Four people we case tracked needed assistance with moving and handling. People we spoke to said care staff were competent doing this and knew what to do. Records showed that risk assessments for pressure area care had been completed but the care plans we looked at did not contain any pressure area management and this needs improving. One person who was looked after in bed had bedrails fitted. There was no risk assessment for the use of bedrails and no details in the care plan about how these should be used safely. The managers gave their assurance this would be quickly rectified.

People who use the service continue to manage their own medication if they can do this safely, if not staff will assist people to take their medication as prescribed. The procedure for assisting people with medication is safe but the process for auditing medication records needs improving. The manager agreed to revise the auditing process to clearly show that medication records have been looked at and audited.

People who use the service are supported by care staff that have been properly recruited and have completed the required training to work with people safely.
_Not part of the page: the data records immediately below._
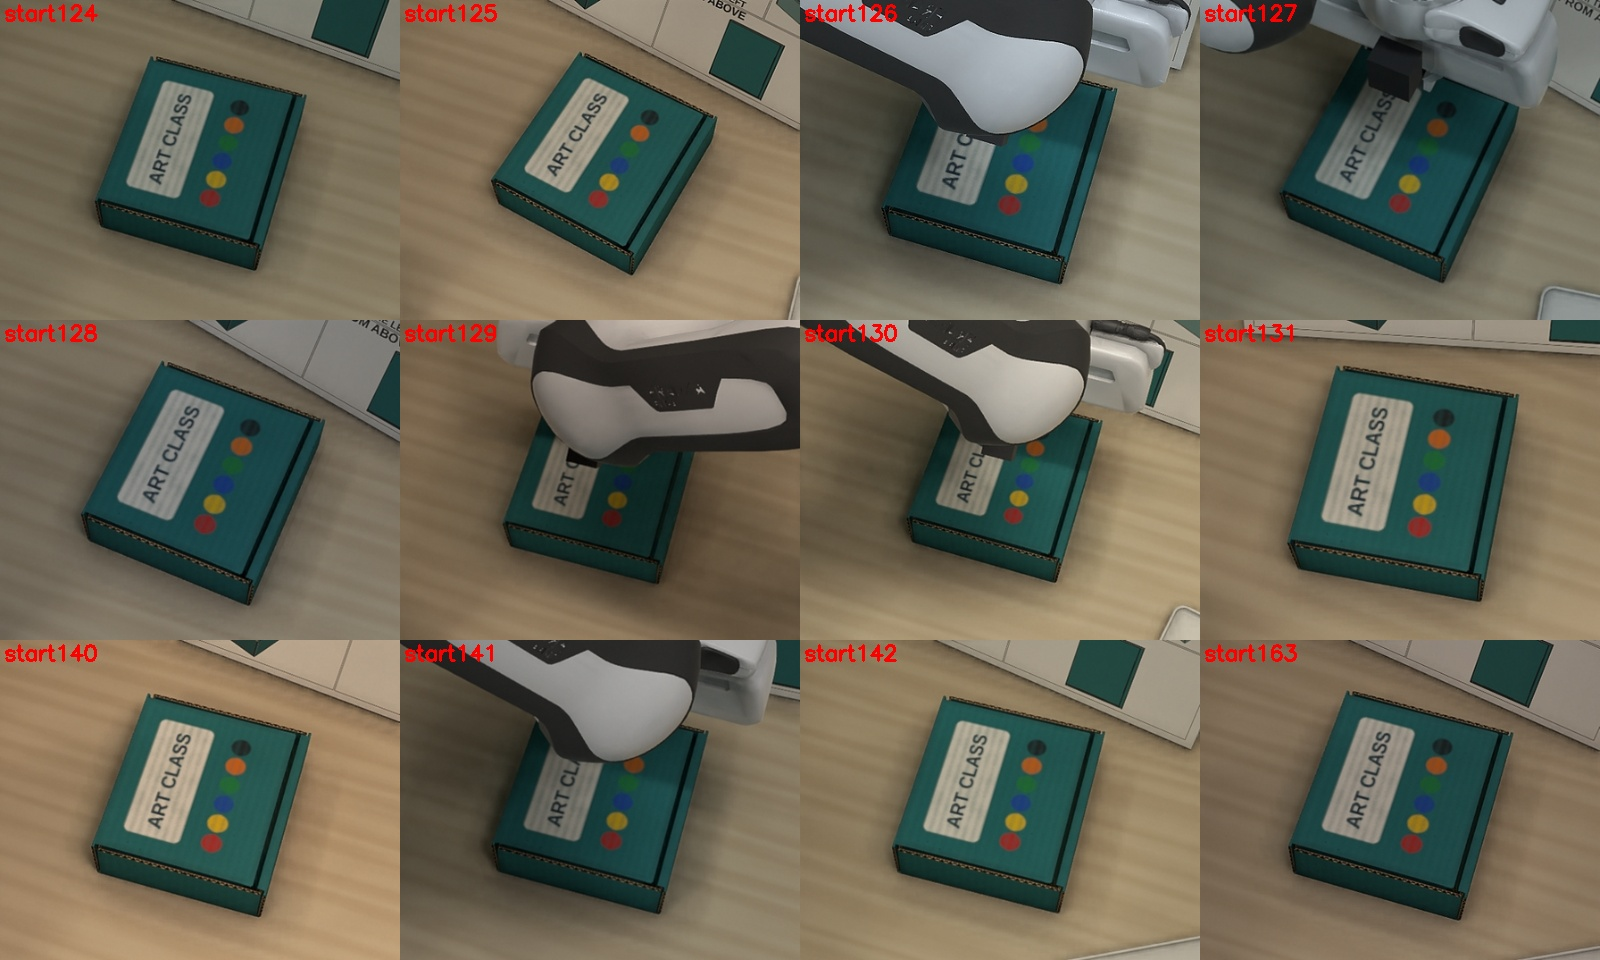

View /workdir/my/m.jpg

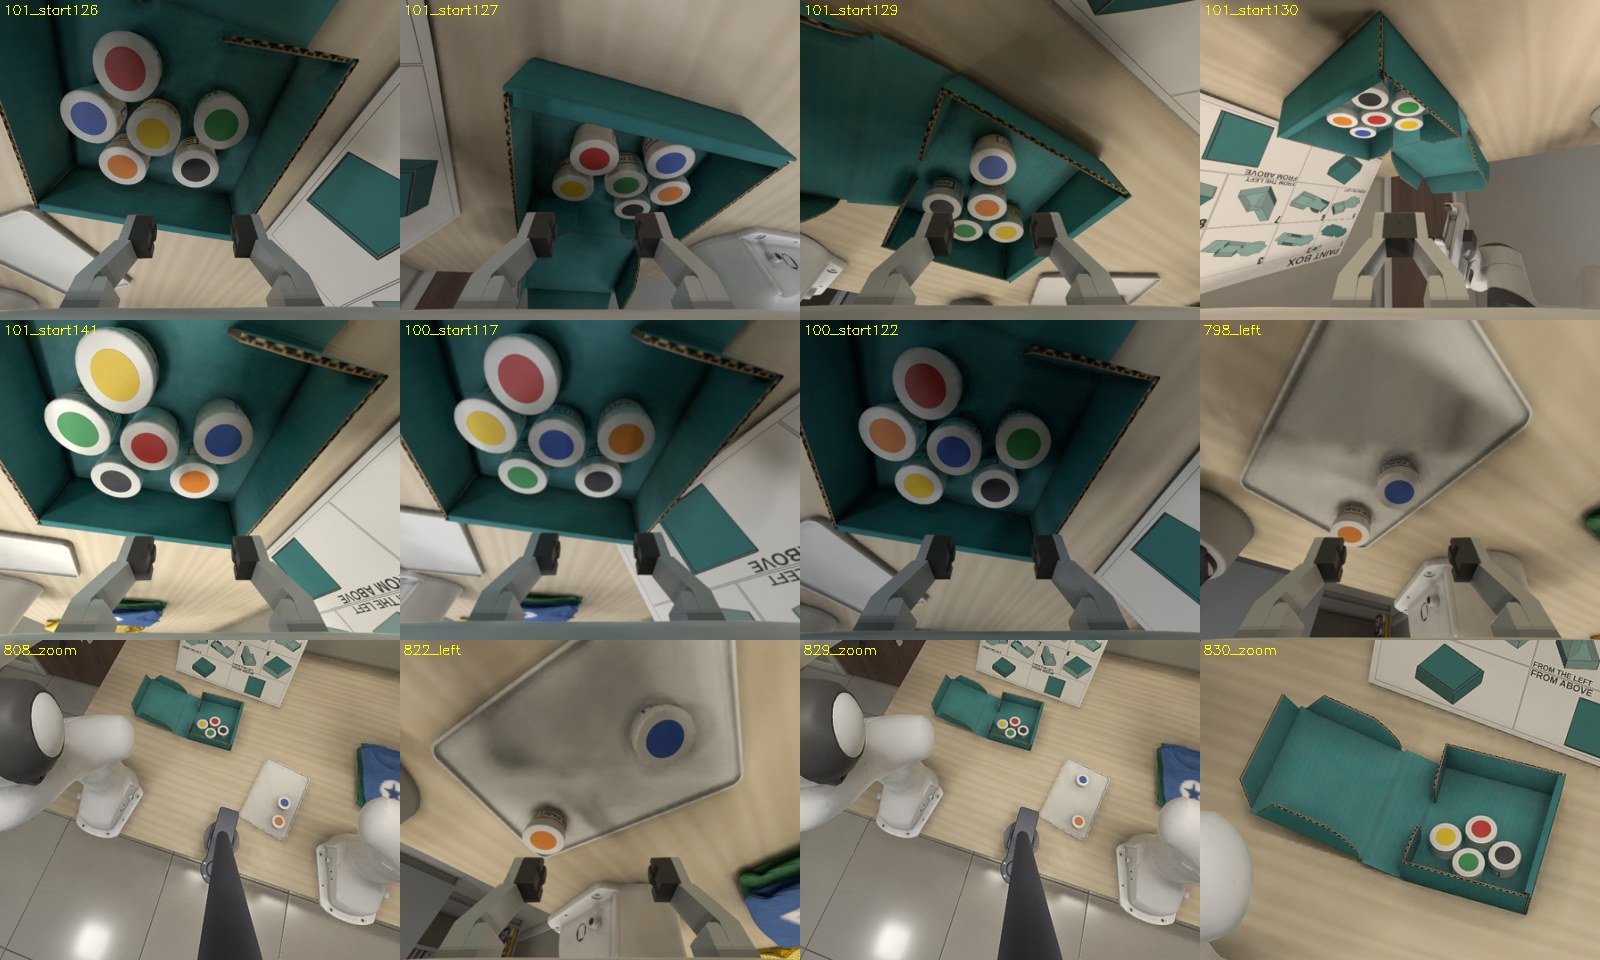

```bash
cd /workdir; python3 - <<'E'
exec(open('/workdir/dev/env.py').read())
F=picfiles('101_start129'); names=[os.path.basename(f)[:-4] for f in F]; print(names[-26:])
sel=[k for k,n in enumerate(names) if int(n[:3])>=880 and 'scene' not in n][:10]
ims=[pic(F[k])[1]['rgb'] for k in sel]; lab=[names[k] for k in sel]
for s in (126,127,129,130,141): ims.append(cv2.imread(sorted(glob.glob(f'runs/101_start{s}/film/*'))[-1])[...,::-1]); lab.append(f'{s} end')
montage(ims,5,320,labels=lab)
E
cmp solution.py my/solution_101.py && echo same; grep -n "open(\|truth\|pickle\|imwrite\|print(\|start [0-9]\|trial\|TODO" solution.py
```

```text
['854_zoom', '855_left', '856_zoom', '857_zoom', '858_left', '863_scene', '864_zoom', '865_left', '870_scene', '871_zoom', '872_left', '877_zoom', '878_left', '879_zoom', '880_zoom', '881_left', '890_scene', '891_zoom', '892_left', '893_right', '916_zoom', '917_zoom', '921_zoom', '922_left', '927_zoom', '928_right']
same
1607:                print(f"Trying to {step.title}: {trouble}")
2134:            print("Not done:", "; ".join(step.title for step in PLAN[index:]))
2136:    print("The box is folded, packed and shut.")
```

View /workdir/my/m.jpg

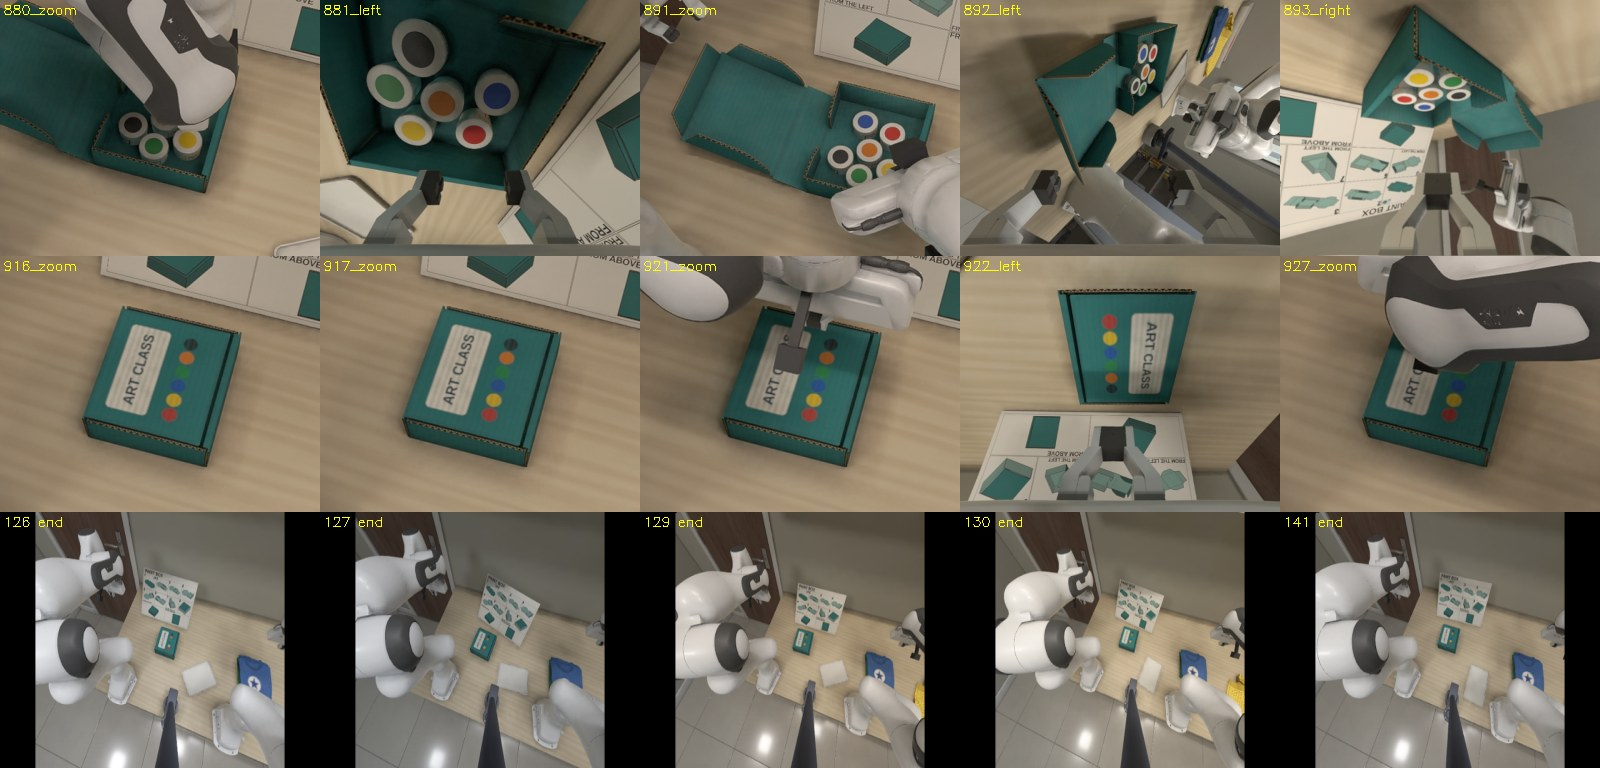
All new staff completes a structured induction process and shadow an experienced worker before working on their own. The agency has a procedure for supervising and supporting staff however staff we spoke to said they had not had supervision for a long while. We were told the supervision process for existing staff was over due as the agency had been concentrating on supporting new staff through inductions. The manager agreed to address this.

The agency had procedures in place for monitoring the service they provide. People we spoke to said they were asked for their views and opinions of the service and had information about making complaints.